Ceci dit, nous sommes conscients, et Virochan l’a bien expliqué, que plusieurs choisissent de ne pas s’engager dans le Teyyam. Toutefois ce que notre recherche permet d’établir, c’est qu’il y a aussi de jeunes hommes qui, pour des raisons personnelles, sont déterminés à suivre la voie de leurs pères, soit en se consacrant en priorité à la performance (Abhimanyu, Virochan), soit en essayant de réconcilier les deux mondes (Kaushal, Sadashiv, Sanjith, Priyaka, Balagovind). Un projet qui, dans tous les cas, demande beaucoup de détermination et n’offre parfois que peu de garanties de réussite.

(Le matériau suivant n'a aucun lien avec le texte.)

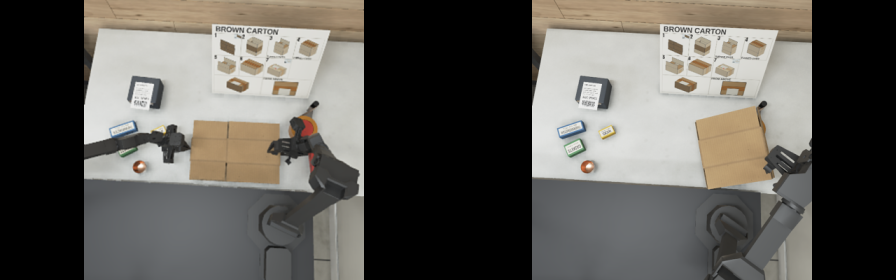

En ce sens, leur situation pourrait être comparée à celle de bien des jeunes dont parle Sancho (2012) qui démontrent, selon lui, beaucoup de détermination et d’optimisme, même si dans les faits un regard objectif pourrait déceler que leurs chances de réaliser leurs aspirations sont loin d’être garanties, surtout s’ils proviennent d’un milieu plus modeste.

Maintenant, il restera à voir comment ces jeunes réussiront à négocier leurs occasions de performer dans leurs groupes et avec les comités de temple. Car, bien qu’il y ait des droits héréditaires, ces droits doivent tout de même être distribués, et il y a parfois

plusieurs prétendants en compétition. Nous avons déjà établi à quel point les occasions de performer représentaient des occasions de gagner de l’argent et pouvaient faire la différence entre le fait de gagner sa vie de façon modeste, mais acceptable, ou de se retrouver dans une forme de précarité, ou alors, plus rarement, d’en vivre très bien. Nous savons que dans les groupes de performeurs, il y a des performeurs en position d’autorité qui prennent les décisions, qui surtout négocient la rémunération et les occasions de performer avec les comités de temples, et qui ont beaucoup de pouvoir lors de ces négociations. Dans le prochain chapitre, nous allons démontrer que les coulisses du Teyyam donnent lieu à une arène de luttes de pouvoir où, à côté d’un système de droits et de privilèges, se profile un système de compétition basé sur la renommée et la réputation, avec lesquels ces jeunes auront à composer.